Mrs. Chaney’s father made a deposition which was read into the record and in which he testified as follows:

‘ ‘ Q. State if you furnished the said Edna A. Chaney, plaintiff herein, with any money in the month of March or April, 1911, and if so how much money you did furnish her and for what purpose.
“A. I furnished said—
“Defendant objects for the reason that it is not the best evidence and incompetent. Overruled.
“A. I furnished said Edna A. Chaney, plaintiff herein, with the sum of $3,000 in March or April, 1911, for the purpose of buying land in Payette, Idaho.
“Q. State if the money so furnished said Edna A. Chaney, plaintiff herein, was a loan from you to her, or if said money was by way of an advancement to her, as one of your children.
“Defendant objects as incompetent, irrelevant and immaterial. Overruled.
“A. The money so furnished by me to said Edna A. Chaney, plaintiff herein, was a loan from me to her, and was not by way of an advancement to her as one of my children.
“Q. State for what purpose the said Edna A. Chaney wanted this money you furnished her, if you know.
“A. Edna A. Chaney wanted this money for the purpose of buying land at Payette, Idaho.
‘ ‘ Q. State how you transmitted this money to the said Edna A. Chaney, whether by draft or otherwise; state fully.
*88“A. I transmitted said money by mail in the form of two bank drafts, one for $2,000 and the other for $1,000; one of these I procured at the Shelby County State Bank and the other at the Harlan Bank, both at Harlan, Iowa. ’ ’

It will be observed that the only objection made to questions propounded to the husband and to the father of Mrs. Chaney were made to questions of a preliminary nature; that they were prematurely made and properly overruled, and that no objection was made at the proper time nor was any motion made to strike the testimony when it was disclosed that documentary evidence existed. Clearly no error was committed in the admission of this proof.

The record discloses that when the land in question was purchased the deed was, by mistake, so drawn as to convey it to the husband instead of the wife; that the deed was delivered to the husband and he took it home and placed it among his valuable papers, and that a week or more thereafter Mrs. Chaney discovered the mistake and directed his attention to it, which was the first knowledge he had that a mistake had been made. Upon this point Mr. Chaney testified:

“Q. You reported to your wife that the Bans deed had been made out to you instead of her, did you not?
“A. She called my attention to it.
“Q. She discovered the mistake, then, before you discovered it ?
“A.. Yes.
‘ ‘ Q. How long was it after the deed had been executed, if you remember — I or 5 months?
“A. No, sir; it wasn’t more than ten days or such a matter, I don’t know just exactly the-time; I didn’t keep track of it; it was just shortly afterward. ’ ’

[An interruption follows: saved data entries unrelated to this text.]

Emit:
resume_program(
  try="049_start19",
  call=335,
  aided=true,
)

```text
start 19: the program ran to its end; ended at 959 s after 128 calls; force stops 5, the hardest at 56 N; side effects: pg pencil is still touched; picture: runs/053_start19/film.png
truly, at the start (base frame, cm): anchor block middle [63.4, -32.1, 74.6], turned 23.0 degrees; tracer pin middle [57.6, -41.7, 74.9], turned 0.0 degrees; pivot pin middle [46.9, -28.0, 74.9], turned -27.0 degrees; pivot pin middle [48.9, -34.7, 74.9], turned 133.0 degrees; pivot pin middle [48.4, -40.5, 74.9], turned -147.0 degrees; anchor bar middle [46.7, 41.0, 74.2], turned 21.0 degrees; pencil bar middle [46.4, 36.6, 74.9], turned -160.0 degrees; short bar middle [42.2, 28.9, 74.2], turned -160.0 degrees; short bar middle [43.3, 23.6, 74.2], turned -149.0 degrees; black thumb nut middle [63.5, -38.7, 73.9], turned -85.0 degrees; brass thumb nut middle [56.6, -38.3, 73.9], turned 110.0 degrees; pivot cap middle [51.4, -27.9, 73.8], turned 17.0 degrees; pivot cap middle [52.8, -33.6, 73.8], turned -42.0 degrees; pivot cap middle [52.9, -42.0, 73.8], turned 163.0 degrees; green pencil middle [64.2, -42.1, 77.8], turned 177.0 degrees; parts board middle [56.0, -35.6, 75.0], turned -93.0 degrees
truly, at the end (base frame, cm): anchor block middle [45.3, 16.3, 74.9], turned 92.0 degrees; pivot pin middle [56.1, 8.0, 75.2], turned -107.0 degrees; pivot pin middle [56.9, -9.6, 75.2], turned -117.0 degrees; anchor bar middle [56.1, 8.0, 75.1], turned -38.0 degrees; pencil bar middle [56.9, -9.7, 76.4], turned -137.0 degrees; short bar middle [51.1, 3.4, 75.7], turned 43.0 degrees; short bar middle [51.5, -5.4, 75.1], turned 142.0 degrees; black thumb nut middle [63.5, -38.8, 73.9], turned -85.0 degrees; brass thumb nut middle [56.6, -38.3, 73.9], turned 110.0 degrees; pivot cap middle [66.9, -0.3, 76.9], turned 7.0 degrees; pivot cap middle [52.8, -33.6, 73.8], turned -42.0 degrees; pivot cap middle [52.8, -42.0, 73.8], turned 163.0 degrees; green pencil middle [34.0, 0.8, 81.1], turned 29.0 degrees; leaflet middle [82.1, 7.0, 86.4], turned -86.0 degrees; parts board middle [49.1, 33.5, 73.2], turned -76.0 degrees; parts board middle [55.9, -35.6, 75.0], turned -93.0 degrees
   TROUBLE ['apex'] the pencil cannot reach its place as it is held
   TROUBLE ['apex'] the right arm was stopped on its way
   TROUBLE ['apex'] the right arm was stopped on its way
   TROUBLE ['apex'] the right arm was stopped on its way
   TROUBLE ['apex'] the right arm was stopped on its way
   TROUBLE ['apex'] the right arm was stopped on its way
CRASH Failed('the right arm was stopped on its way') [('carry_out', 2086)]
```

This testimony was fully corroborated by that of Mrs. Chaney, and it is uncontradicted.

The documentary eyidence introduced shows that the deed was made, executed and delivered on April 27, 1911, and that the representations made by Chaney to the agent of Dun & Co., whatever they may have been, were made May 1, 1911, *89three days after the delivery of the deed, at which time, as clearly appears from the record as above stated, neither Chaney nor his wife had knowledge that the deed contained his name instead of hers as grantee. Clearly Mrs. Chaney cannot be held to be estopped by the mistake of the grantor in the deed, of which mistake she had no knowledge, and it is not contended she knew her husband represented the property to be his own, and he denies that he did so.

Since it is not contended, and cannot be successfully maintained, that any act or omission upon. Mrs. Chaney’s part misled appellant into extending credit to her husband or into doing anything else to its injury, I have reached the conclusion that the doctrine of estoppel has no application to this case, and that the only reason for reversing the judgment of the trial court is that the evidence fails to show the land in question to be the separate property of the respondent, Edna A. Chaney.